The letter writer explained that his child is being raised mostly by her mother, who is deeply Christian, and that lately the child has become fearful that her father, who is an atheist, is heading for the fires of Hell. When he attempts to explain to her why he thinks this isn’t going to happen (viz., there’s no such place) she cries. Naturally, he finds this distressing and wanted some advice from Cary on how he can communicate with his daughter about such issues without the tears.

Cary’s advice? He should just start going to church, so that his daughter won’t worry so and to show his ‘open mind’ on such matters. I find this wildly inappropriate, and wonder how Cary would have approached the same problem if the letter writer had been a member of another religion rather than an atheist. Would he have advised him to skip the synagogue or mosque and go to church instead, because it would make the daughter more comfortable?

Mind you, this is not a ‘default atheist’ who simply doesn’t believe but otherwise has no opinion on the matter. He states in his letter that he believes organized religion is actively harmful to her development into a rational adult. Despite this, he is certainly not trying to deny her mother the right to take her to church. He is, in fact, just trying to help her see that other people believe other things and that having an open mind is a good thing.

So the father’s position is that he’s willing to let her mother raise her in her beliefs (which also include such positions as denial of evolution and intolerance of homosexuality, naturally) but he wants to provide the rationalist viewpoint also, which seems pretty open-minded to me already, and he’s writing to ask for advice on how best to communicate his views without upsetting his daughter.

Cary Tennis thinks the girl’s father should start paying lip service to those beliefs, even though the man considers them wrong-headed and harmful. He thinks that caving to the child’s tears, which were induced by those same irrational beliefs, and going to church for a few years will somehow give the father additional parental influence in these matters. When the man’s daughter is grown and no longer so impressionable, why then her father can reveal that he was only humoring her and shamming his way through those masses, and she’ll then be in a position to discuss these ideas reasonably.

What utter tosh. Being a hypocrite and denying his own beliefs is not going to gain this man his daughter’s respect, and it is during childhood that it is most important for a parent to encourage open-minded thinking. As the Jesuits well knew, if you want to ensure that a fixed set of ideas are unshakably embedded in a person’s mind for their entire life then you have to embed them, without competition, while the person is a child. In their hearts all religionists know this, which is why they so strongly discourage questioning of their dogmas – especially by the children.

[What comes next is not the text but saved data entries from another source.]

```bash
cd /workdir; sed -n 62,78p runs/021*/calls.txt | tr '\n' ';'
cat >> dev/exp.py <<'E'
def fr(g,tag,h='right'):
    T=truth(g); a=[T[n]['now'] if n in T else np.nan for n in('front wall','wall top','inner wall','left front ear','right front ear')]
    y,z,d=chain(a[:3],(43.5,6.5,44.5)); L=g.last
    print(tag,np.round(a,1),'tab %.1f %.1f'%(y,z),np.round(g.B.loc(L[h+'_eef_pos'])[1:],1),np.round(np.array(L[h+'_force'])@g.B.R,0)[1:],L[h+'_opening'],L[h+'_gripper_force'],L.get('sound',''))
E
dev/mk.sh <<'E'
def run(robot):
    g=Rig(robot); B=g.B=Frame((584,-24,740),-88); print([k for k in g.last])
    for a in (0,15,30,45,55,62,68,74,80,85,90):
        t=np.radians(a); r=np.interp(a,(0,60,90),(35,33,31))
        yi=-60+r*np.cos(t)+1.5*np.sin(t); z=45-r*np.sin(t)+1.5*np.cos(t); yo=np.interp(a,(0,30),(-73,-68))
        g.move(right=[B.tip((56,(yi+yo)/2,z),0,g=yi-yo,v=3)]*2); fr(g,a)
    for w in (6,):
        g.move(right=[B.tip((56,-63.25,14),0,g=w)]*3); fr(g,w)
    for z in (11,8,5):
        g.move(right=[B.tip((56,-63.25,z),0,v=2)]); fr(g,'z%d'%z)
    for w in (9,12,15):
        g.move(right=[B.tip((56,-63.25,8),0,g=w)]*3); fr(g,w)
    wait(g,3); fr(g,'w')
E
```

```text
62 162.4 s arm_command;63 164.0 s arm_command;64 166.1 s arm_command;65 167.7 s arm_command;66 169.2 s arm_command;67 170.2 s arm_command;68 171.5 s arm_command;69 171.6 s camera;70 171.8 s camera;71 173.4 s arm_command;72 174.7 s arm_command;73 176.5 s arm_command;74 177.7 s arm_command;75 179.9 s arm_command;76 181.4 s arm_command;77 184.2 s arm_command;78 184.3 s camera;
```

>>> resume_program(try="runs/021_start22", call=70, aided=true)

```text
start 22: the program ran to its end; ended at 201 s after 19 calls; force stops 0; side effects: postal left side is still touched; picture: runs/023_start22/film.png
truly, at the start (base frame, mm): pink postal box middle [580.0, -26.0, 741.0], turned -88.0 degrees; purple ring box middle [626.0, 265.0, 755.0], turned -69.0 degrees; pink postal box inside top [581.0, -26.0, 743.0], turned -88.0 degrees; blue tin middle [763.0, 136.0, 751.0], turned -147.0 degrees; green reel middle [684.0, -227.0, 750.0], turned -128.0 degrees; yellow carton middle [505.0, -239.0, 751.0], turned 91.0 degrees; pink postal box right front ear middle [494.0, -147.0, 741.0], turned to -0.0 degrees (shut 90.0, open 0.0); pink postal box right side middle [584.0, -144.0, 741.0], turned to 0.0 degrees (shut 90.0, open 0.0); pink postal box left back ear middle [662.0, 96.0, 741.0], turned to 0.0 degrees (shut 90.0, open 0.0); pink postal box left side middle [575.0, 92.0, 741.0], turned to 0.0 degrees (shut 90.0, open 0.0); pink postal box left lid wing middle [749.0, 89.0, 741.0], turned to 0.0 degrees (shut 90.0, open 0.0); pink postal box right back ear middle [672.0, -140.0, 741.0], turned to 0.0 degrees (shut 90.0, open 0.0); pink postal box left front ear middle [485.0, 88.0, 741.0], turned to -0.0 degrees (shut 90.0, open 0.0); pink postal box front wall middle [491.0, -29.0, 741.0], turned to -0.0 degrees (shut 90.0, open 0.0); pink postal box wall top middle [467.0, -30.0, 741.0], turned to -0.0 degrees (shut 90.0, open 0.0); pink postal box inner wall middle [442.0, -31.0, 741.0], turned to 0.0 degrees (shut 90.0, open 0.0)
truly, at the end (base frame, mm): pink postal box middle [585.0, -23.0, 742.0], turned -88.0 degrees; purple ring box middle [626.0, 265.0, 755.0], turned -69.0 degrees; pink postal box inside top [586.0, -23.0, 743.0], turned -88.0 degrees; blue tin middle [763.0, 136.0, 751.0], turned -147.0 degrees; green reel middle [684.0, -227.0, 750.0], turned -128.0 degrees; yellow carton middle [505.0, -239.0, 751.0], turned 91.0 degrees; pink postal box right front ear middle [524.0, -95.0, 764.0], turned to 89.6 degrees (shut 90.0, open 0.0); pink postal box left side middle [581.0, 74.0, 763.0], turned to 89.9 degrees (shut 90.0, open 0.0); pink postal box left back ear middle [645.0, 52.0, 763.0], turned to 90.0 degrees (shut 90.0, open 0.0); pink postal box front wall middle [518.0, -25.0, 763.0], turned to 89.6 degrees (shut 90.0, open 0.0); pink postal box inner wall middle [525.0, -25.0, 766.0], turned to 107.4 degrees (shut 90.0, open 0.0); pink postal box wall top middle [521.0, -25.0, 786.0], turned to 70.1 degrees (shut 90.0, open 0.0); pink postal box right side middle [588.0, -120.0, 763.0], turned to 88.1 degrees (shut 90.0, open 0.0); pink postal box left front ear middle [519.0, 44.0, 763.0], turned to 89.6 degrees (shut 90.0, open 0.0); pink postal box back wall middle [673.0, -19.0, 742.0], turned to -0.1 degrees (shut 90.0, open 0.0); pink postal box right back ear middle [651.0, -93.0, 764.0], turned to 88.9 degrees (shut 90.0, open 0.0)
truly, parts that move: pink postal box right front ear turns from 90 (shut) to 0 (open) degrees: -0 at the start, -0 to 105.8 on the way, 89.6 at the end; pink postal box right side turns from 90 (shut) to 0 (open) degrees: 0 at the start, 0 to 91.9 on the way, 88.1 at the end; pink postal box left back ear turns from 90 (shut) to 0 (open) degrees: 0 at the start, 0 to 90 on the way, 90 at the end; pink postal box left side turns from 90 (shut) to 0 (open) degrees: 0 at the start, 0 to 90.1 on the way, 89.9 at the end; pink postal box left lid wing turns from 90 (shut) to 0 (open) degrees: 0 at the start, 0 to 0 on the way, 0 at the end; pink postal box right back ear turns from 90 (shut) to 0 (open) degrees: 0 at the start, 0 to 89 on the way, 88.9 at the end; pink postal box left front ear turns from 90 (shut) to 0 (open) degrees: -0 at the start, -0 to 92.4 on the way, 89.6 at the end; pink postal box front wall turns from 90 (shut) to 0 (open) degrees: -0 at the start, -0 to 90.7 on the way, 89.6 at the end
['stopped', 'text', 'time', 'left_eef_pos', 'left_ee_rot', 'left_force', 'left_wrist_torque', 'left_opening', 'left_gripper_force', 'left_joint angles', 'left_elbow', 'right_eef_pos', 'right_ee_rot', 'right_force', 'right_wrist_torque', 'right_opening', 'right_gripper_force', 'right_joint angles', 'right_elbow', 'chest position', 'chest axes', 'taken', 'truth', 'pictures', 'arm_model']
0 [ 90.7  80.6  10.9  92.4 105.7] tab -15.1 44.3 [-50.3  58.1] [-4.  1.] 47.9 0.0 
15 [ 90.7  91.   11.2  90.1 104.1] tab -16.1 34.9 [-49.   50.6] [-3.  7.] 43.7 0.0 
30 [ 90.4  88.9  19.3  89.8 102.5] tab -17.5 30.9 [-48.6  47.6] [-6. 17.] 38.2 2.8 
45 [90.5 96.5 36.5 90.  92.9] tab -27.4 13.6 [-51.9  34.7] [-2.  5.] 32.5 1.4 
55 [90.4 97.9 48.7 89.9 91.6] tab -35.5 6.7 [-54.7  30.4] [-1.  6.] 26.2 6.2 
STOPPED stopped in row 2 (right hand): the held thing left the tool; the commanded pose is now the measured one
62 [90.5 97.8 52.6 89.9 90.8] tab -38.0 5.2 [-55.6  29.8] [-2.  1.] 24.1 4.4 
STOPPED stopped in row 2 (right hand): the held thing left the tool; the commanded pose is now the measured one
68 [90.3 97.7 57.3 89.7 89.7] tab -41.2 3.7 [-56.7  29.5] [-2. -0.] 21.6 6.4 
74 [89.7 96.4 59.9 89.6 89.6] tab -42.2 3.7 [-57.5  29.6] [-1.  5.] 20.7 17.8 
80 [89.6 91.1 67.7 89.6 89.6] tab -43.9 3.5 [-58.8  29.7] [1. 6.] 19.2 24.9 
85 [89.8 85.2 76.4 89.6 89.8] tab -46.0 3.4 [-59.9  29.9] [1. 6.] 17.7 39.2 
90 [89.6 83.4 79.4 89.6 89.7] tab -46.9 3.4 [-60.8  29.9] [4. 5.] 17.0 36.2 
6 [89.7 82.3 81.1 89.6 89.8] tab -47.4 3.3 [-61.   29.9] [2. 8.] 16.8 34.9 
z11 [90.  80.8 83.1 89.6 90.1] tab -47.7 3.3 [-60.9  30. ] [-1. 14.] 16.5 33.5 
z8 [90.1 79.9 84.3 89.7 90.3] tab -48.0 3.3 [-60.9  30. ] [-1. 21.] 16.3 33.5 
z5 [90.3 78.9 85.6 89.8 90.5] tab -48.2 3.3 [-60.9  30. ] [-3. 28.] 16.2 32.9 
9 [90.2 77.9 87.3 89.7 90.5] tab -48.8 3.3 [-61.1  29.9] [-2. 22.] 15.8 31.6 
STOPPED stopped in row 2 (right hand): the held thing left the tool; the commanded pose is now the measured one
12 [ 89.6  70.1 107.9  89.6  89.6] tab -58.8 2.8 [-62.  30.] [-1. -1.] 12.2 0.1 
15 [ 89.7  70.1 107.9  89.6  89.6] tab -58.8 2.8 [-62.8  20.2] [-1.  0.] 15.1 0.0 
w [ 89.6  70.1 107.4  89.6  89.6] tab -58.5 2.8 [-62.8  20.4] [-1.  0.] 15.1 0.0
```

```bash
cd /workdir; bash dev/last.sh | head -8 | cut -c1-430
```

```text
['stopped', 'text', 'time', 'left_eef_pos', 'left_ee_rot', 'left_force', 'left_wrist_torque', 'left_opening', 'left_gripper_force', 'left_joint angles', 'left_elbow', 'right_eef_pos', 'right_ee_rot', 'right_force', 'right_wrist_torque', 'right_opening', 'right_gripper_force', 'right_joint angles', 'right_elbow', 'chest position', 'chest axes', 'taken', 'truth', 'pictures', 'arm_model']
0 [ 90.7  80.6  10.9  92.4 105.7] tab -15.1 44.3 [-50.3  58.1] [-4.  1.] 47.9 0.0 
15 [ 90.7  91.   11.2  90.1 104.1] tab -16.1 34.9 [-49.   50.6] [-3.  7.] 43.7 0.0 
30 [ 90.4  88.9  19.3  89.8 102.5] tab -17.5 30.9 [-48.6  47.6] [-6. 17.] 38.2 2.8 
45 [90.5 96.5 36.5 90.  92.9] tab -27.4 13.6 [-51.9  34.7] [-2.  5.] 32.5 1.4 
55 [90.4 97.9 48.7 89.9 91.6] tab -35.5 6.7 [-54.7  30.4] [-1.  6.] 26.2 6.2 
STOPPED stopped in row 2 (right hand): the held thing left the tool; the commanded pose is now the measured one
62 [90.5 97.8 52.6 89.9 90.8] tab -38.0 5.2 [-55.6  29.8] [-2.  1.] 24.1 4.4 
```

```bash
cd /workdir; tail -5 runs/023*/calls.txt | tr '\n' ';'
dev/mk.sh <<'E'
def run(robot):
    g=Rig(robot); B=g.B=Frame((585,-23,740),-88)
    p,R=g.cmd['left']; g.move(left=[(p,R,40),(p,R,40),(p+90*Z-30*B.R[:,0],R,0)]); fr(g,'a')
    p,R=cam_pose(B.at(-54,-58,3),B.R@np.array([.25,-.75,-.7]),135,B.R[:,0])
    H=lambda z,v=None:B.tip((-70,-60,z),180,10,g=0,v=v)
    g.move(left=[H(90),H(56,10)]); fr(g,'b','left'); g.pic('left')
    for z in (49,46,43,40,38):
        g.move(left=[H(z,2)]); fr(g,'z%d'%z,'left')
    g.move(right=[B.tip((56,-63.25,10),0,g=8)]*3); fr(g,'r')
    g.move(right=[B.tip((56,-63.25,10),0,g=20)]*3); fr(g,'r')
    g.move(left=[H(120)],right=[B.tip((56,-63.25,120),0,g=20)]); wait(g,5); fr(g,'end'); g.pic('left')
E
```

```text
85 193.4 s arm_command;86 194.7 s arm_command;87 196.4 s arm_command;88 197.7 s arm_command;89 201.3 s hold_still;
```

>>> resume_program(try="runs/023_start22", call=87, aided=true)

Why not suggest that the mother should give up on church for a while? Obviously, because the child’s already been taught to fear that idea, fear it beyond the point where it’s even a viable consideration. It’s the irrational fears which brought the tears! Humoring them is not going to help in the long run.

Note that the atheist isn’t afraid of a fair competition of ideas – it’s the theist who needs to frighten children out of even considering an alternate viewpoint. Truly, the father has it exactly right; subjecting a child to organized religion without a countering dose of skepticism is harmful to their development. It is child abuse, in fact, though the father stops well short of saying so. No doubt religionists will say that they are only trying to keep children out of their mythical hell and get them into their mythical heaven, but the only reason they hold such absurd beliefs is because they have been subjected to the same abuse themselves as children, without the moderating influence of a rational authority figure like this father presenting a better role model.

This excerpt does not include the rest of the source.